Hadès est déjà à table quand j'arrive dans la salle à manger. Alors que je m'attendais à ce qu'il reprenne notre dispute de tout à l'heure, il me jette à peine un coup d'œil.
Comme au petit déjeuner, il grignote, plongé dans la lecture d'un parchemin.
Si j'avais toucher à mon assiette avant que Mère soit assise, elle aurait été furieuse. << Voyons, Coré, ne sois pas si gloutonne! Une femme bien élevée s'assure toujours que les autres soient servis avant elle. Tu comprendras quand tu seras mère; toi aussi, tu feras passer les autres en premier. >>
Ma main se crispe sur l'encadrement de la porte. Le couvert est mis pour plusieurs et je ne sais pas où m'installer. Presque toute ma vie, j'ai été seule avec Mère. Pas étonnant que je pense si souvent à elle.
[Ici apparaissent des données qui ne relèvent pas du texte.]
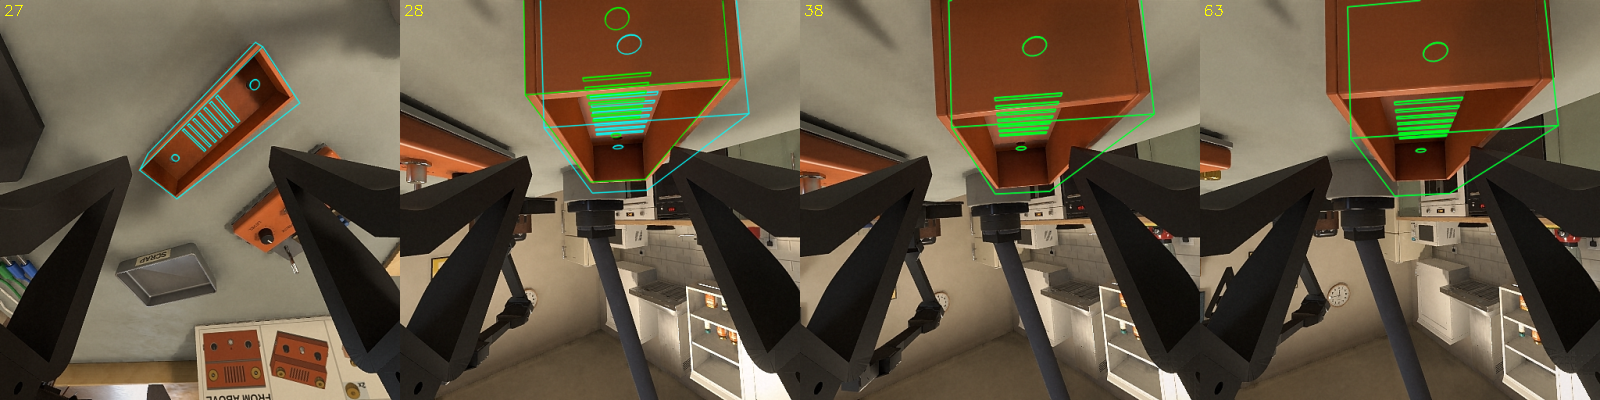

Mais chaque fois, ma gorge se serre quand j'imagine sa colère à l'annonce de ma disparition. Comment ai-je pu lui faire ça?
- Évite le pain. Le blé à poussé ici, me prévient Hadès.
Sa voix me paraît lointaine, étouffée par le brouhaha assourdissant de mes pensées.
Le pire, c'est de ne pas savoir ce qu'elle va faire. Jamais encore je ne m'étais rebellée de cette façon.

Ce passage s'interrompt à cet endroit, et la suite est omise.